To discern the difference between a regular Chiron and one on the road, you’d have to experience a neurobiological miracle. A Pur Sport with 1479 horsepower and 15% shorter gear seems more primal, according to Bugatti, and is slightly faster up to 124 mph. The Super Sport starts to withdraw with its next speed statistic of 186 mph, requiring 12.1 seconds to the Pur Sport’s 12.4 and the basic car’s 13.1. In a completely unscientific test, both a Pur Sport and a Super Sport left Turn 7 at around identical speeds and came loose down the Mistral straight, braking soon and in almost the same position. We’d utilized all of the power and all of the revs in each car, according to the changeable displays in the centre of the rotary HVAC handle on the Chiron. After less than a mile, neither car was close to being done, but the Pur Sport recorded 206 mph at the halting point, compared to 217 mph for the Super Sport.

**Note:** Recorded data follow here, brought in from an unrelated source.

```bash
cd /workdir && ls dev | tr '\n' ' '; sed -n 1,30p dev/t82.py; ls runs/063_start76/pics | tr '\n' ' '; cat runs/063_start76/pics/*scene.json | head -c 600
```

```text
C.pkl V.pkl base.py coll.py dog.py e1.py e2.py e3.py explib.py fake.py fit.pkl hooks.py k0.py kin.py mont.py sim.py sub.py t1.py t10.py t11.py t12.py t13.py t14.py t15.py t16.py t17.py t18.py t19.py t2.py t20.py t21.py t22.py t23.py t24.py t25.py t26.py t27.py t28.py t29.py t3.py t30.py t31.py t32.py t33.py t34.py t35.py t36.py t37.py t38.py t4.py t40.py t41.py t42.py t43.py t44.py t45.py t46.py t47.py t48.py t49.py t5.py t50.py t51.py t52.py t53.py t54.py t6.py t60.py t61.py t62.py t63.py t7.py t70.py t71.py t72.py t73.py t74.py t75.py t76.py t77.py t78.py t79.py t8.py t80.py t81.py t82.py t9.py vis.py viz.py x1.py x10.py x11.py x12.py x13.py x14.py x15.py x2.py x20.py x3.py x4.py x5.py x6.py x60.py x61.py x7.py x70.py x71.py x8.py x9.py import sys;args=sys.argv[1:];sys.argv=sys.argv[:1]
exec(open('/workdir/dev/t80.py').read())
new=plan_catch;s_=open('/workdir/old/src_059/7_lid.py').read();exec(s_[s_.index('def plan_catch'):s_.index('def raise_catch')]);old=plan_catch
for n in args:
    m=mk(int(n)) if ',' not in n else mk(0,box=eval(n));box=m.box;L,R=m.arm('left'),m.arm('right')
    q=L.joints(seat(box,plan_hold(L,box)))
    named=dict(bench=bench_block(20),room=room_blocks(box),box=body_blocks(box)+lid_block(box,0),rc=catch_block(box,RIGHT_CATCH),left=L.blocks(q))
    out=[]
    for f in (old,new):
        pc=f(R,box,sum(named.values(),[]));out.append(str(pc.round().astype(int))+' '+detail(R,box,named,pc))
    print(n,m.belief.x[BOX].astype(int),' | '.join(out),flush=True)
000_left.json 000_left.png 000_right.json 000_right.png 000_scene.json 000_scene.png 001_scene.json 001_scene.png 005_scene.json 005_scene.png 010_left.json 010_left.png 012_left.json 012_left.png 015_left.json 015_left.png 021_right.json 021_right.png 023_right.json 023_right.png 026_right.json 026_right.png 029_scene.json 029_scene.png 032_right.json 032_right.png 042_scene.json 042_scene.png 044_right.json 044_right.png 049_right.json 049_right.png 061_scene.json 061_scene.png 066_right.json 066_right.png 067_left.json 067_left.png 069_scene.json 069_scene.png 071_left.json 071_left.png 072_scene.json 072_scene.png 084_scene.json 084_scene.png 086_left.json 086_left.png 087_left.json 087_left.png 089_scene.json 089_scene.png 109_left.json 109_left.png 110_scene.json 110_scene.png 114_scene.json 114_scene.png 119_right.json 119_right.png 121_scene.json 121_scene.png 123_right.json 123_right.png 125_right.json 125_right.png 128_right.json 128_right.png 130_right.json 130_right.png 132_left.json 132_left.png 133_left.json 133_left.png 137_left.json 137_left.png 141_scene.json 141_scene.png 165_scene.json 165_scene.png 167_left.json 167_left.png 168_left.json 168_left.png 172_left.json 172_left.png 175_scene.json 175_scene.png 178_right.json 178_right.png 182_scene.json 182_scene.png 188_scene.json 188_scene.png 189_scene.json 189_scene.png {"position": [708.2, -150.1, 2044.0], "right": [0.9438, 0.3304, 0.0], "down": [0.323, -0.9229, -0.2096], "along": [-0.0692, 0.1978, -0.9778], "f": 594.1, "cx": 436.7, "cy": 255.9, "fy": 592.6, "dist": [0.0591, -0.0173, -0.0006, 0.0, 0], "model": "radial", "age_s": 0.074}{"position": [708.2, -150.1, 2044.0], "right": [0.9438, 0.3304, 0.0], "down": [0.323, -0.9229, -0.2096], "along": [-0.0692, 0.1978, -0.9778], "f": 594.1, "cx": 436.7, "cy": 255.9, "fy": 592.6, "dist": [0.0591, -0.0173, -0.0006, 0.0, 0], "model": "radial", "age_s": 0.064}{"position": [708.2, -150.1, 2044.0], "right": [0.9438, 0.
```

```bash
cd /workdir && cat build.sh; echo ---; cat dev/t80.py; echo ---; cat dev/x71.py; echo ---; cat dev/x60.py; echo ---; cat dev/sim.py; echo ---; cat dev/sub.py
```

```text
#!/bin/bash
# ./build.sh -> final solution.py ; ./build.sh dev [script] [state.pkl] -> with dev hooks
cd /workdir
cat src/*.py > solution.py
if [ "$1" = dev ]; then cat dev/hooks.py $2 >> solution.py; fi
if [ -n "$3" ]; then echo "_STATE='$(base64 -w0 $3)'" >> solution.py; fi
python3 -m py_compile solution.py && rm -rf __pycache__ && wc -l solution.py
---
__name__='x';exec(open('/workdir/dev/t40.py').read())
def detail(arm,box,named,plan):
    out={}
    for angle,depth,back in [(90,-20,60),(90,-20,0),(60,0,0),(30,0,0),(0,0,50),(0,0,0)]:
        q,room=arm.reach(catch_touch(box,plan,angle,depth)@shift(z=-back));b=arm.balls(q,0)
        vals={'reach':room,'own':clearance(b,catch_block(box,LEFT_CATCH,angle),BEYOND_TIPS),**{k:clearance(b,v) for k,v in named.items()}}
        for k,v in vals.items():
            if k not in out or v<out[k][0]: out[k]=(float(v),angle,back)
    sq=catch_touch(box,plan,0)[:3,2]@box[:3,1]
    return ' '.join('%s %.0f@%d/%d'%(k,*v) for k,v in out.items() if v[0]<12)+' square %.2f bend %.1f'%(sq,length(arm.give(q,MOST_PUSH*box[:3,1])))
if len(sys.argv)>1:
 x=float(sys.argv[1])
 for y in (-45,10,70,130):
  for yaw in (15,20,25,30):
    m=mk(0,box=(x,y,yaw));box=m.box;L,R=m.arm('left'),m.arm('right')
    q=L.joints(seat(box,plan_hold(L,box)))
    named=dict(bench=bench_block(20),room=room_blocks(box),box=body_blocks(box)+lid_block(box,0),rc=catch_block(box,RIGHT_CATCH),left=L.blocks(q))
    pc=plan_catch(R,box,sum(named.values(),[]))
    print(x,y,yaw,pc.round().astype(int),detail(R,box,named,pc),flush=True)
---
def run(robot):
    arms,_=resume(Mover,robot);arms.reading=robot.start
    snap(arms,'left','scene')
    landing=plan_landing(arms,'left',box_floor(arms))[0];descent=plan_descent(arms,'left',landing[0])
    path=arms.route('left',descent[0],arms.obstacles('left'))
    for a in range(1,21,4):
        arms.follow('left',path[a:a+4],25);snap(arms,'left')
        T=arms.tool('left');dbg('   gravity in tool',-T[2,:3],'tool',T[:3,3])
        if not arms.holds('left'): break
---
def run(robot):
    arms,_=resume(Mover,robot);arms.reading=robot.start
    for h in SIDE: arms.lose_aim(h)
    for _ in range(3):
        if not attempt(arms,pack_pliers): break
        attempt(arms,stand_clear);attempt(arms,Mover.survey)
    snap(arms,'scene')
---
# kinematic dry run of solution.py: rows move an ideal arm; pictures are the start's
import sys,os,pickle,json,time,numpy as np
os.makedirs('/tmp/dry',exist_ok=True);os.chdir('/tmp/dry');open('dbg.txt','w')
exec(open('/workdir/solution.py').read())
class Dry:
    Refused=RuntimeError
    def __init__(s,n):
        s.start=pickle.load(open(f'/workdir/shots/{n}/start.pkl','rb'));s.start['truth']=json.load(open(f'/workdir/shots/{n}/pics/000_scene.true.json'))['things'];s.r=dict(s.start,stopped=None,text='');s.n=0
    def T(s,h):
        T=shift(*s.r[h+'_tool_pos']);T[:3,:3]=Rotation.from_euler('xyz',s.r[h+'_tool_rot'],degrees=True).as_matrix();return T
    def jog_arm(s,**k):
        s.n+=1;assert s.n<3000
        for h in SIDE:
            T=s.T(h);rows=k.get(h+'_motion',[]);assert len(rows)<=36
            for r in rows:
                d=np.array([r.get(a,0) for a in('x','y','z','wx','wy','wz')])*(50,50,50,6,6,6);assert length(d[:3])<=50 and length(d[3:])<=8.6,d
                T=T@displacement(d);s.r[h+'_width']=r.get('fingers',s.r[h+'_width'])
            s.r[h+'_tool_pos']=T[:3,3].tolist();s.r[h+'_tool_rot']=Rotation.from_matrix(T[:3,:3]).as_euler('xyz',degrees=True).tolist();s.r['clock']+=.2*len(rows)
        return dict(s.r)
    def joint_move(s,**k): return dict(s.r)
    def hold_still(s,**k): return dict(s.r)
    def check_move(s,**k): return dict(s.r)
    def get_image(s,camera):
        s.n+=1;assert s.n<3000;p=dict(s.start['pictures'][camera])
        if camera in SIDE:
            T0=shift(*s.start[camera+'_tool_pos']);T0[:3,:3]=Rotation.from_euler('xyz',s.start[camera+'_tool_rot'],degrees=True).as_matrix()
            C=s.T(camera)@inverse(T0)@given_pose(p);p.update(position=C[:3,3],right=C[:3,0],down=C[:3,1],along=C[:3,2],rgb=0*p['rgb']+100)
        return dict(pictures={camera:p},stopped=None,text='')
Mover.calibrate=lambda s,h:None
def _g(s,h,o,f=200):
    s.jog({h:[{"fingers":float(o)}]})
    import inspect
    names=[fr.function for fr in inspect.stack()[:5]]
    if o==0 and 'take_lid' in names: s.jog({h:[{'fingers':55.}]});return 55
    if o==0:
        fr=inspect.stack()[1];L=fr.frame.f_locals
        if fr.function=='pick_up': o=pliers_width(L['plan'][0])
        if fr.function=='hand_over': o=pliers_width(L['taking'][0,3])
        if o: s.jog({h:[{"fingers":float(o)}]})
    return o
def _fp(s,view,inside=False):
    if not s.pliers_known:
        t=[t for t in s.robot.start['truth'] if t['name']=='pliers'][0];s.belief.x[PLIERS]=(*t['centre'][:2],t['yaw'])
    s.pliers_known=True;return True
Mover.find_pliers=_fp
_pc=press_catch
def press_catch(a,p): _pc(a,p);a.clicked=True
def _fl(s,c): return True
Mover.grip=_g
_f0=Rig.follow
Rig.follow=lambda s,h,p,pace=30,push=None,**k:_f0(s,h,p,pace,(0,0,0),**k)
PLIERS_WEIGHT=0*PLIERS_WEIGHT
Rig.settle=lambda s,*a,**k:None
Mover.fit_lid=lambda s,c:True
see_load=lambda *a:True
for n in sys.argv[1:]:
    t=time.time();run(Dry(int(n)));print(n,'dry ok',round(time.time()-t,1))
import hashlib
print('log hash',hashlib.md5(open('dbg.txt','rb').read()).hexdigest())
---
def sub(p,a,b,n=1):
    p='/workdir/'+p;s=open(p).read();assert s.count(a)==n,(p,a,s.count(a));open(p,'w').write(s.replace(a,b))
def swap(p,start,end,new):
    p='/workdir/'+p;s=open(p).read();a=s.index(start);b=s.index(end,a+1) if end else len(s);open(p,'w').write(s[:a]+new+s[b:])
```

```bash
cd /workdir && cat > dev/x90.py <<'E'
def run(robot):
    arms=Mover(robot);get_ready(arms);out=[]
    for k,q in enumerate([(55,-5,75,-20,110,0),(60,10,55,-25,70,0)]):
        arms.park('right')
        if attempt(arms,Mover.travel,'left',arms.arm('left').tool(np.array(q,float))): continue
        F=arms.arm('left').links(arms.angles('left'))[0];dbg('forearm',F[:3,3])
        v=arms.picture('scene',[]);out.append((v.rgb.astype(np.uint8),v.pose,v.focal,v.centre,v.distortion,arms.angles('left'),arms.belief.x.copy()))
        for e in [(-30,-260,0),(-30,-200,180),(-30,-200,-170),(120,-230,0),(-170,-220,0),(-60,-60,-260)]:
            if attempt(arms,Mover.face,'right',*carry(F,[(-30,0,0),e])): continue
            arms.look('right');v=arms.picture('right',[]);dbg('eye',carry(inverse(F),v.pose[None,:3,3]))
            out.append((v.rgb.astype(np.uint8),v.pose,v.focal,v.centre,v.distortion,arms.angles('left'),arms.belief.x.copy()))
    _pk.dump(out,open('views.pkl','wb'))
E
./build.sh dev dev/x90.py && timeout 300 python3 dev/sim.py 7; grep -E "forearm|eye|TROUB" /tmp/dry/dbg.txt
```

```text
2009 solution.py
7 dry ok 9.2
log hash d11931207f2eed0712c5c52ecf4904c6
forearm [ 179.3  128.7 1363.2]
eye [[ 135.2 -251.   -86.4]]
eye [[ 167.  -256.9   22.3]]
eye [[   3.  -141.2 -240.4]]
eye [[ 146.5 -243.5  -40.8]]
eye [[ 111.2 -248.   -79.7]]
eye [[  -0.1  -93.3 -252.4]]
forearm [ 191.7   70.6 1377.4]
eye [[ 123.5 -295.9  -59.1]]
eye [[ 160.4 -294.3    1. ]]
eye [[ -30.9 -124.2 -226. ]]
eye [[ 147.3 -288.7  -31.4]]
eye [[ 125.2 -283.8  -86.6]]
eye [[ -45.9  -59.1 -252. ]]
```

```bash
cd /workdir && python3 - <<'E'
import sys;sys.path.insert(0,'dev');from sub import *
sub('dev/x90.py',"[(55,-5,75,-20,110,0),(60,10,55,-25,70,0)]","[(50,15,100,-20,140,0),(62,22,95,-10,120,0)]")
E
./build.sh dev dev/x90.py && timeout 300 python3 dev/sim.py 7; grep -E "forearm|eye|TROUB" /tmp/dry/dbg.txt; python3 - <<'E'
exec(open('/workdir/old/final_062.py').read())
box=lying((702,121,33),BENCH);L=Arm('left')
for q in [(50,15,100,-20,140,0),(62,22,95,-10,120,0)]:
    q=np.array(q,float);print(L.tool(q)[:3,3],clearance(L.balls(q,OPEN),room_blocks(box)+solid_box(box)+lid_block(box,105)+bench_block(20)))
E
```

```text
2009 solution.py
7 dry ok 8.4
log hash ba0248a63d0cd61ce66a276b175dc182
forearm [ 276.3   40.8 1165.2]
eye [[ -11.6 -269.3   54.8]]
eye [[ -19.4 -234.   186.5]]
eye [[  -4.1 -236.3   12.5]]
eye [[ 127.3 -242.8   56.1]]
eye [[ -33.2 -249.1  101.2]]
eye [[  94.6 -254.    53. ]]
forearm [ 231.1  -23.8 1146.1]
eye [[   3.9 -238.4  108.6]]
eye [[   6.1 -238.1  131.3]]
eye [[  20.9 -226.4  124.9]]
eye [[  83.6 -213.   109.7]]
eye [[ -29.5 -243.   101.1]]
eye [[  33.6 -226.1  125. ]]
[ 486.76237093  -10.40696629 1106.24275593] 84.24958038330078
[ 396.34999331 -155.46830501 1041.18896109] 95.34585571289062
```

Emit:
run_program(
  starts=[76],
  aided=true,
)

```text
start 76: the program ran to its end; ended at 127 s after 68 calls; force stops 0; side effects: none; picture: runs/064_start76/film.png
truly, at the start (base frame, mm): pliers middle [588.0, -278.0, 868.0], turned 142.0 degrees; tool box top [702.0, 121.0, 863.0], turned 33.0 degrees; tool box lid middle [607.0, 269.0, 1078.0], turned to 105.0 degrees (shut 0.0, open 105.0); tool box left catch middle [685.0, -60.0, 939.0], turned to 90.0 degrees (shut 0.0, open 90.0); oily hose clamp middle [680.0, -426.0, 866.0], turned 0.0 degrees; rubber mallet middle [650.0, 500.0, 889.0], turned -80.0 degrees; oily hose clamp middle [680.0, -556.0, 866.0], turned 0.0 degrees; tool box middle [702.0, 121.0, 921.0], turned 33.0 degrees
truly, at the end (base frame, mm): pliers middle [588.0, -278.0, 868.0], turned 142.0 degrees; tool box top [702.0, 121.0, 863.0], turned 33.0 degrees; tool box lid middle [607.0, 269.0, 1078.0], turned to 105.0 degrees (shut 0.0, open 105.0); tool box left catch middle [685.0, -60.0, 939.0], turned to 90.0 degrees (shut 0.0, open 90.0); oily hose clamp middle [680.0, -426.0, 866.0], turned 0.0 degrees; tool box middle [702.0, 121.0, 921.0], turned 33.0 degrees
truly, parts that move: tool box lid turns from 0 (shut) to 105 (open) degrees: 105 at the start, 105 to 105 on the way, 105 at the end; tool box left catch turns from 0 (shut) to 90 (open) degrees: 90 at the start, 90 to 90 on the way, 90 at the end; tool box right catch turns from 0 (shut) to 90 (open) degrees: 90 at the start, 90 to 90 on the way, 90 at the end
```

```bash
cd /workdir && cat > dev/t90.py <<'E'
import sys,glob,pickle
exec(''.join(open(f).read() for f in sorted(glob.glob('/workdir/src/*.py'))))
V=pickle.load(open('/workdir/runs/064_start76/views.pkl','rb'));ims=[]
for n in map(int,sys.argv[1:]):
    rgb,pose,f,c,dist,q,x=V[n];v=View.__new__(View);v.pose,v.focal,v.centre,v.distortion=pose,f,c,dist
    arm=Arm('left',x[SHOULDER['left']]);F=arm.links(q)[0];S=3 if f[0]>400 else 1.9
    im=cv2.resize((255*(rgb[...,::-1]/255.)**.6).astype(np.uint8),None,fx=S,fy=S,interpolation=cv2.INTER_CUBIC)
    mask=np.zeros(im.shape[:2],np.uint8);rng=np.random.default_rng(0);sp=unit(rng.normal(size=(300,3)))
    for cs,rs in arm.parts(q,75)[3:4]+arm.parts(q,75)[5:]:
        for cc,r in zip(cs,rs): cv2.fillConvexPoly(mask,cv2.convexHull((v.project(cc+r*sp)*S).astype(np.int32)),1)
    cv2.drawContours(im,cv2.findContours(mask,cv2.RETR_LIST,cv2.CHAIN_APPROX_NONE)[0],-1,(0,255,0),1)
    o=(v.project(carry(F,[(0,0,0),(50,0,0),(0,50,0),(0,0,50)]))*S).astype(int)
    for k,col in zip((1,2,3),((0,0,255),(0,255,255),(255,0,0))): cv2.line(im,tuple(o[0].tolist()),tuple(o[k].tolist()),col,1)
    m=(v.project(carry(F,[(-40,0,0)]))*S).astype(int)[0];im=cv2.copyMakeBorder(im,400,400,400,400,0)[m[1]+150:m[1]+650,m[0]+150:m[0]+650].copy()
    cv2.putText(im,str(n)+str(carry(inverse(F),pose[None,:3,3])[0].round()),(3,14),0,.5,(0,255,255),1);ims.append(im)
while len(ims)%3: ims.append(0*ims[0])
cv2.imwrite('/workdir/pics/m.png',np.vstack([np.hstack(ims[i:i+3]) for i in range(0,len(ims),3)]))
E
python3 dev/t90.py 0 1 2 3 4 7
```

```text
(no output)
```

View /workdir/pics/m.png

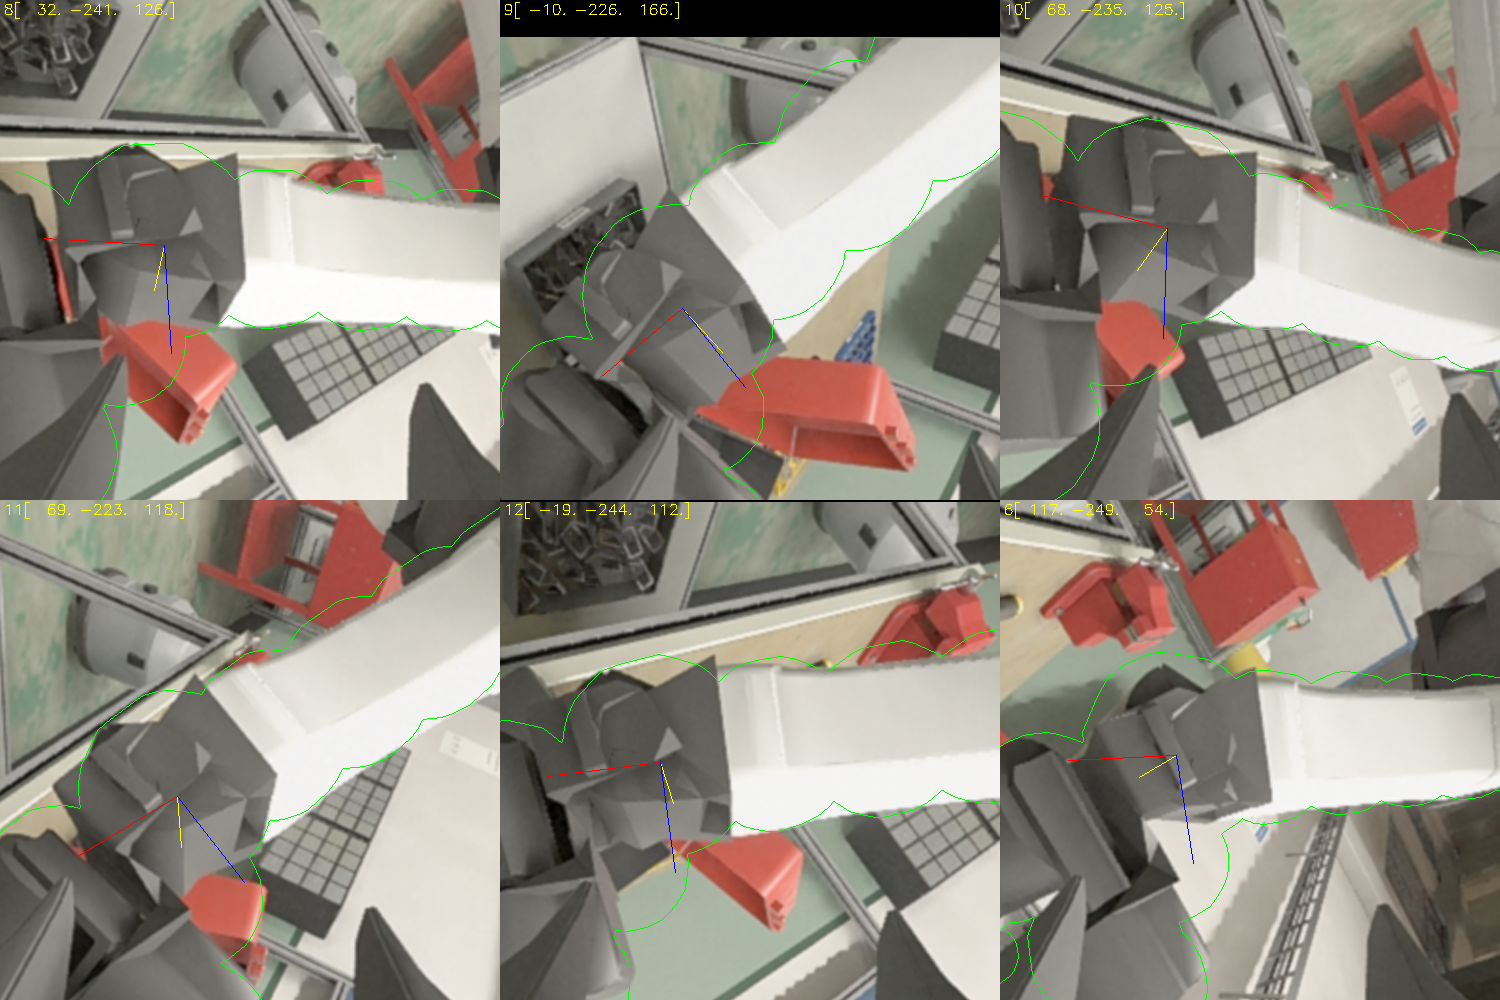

For a few precious moments, you can truly feel that little, typically theoretical distinction that producers battle over, engineers stress over, and prices are set for. As it enters the stratosphere of race-car speed, the faster car’s speed increases dramatically, and the engine note had been a touch subdued in regular use—bellows like a god in agony. The cognitive understanding that your automobile is tracking perfectly straight and true, and that the stodgy old Volkswagen Group has authorized this seeming craziness, counteracts the fear of what has been delivered to you. If you want to brake, the rear suspension rises to a 39-degree air-brake angle, shifting the centre of weight backward and allowing you to foot the brake, understanding you’ve encountered it little, if any pure gasoline-powered road cars would ever be able to match.